The main influence on my work is George V. Higgins–though I don’t know if he would be pleased to hear it. I admire the ability to mimic crook vocabulary; and the skill at making a fink sympathetic in The Friends of Eddie Coyle, possibly the greatest crime novel I’ve read.
I’ve recently revived my David Craig pseudonym for a new series of crime novels set in the modernised and modernising Cardiff dockland.
A look at James’s bibliography shows a group of novels written as David Craig dating from 1995 to 2006. This would indicate that the above remarks date from time in the mid 1990s. And it’s interesting that James is an admirer of George V. Higgins. The film Killing Them Softly, released this year and starring Brad Pitt, Scott McNairy, and James Gandolfini, is based on Higgins’s novel Cogan’s Trade. Reviewing the movie has given critics a chance to praise the work of this author. Here’s A.O. Scott of the New York Times: “Higgins, who died in 1999 and whose book “The Friends of Eddie Coyle” was adapted into a first-rate movie starring Robert Mitchum, was a master of hard-boiled, world-weary macho dialogue.’
Regarding the paucity of information, Bill James reminds me of Peter Turnbull, another excellent British writer of police procedurals who keeps an extremely low profile and for whom an image search yields very meager results:
Born in 1929, Mr. James still resides in his native Wales – at least, I’m led to believe that he does, from my numerous and often fruitless searches.

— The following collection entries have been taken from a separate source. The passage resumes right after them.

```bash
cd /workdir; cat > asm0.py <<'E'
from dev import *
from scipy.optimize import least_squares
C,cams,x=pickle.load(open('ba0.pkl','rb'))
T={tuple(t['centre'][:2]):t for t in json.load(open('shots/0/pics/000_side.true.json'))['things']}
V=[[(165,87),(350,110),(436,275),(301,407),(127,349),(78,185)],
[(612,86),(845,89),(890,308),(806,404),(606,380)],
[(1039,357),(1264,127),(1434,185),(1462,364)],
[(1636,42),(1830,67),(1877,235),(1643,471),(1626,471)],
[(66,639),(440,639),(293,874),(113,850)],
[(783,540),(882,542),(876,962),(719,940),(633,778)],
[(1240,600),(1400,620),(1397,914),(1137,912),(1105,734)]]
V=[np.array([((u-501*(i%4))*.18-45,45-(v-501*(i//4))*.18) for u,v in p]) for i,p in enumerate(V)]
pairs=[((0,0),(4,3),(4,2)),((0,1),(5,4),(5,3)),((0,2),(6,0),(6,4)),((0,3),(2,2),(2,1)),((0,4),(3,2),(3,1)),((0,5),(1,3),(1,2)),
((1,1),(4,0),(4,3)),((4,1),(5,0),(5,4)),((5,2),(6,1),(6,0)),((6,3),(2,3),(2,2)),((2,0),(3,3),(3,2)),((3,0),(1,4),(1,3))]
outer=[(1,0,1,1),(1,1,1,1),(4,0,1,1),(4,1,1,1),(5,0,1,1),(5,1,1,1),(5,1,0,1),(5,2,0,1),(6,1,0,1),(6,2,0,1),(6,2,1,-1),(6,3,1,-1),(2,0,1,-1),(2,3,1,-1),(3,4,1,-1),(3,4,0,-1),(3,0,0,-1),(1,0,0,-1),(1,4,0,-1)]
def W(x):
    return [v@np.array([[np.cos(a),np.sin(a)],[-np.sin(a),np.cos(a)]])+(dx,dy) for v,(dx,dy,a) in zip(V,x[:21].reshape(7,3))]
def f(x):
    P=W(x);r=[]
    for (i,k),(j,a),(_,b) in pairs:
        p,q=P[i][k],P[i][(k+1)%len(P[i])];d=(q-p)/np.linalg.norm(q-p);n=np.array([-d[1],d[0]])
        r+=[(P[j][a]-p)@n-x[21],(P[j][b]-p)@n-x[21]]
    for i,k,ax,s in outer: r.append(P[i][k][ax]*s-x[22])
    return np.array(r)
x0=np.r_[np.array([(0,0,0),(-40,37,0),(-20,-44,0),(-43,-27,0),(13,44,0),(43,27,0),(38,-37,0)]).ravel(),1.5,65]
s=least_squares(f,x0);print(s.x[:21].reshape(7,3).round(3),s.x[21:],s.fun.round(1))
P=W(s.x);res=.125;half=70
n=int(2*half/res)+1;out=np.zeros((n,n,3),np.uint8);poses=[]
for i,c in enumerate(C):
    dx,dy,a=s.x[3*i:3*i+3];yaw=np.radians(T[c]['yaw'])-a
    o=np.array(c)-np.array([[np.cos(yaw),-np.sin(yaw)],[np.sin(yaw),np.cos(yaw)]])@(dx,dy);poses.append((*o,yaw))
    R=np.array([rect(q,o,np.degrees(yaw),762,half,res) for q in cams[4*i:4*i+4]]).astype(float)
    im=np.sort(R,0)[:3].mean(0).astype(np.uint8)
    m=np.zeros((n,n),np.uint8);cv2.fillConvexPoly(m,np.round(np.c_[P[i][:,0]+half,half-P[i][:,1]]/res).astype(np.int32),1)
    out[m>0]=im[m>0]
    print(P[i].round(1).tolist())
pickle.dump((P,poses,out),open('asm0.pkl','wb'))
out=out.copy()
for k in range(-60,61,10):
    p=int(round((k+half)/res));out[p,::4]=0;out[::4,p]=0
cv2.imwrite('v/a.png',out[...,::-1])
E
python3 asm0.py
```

The truth ultimately uncovered by Harpur and Iles concerning the failed undercover operation is genuinely shocking – at least, it was to me. Meanwhile, the antic diversions of other characters continue unimpeded. I venture to say that only in a Harpur and Iles novel would the reader encounter a crook known as Empathy Abidan who, when in a car with his mates on the way to administer a corrective beating to a wayward member of the firm, likes nothing better than to fire up the sound system so they can all listen to German lieder by Schumann, Webern, and on occasion, Mahler.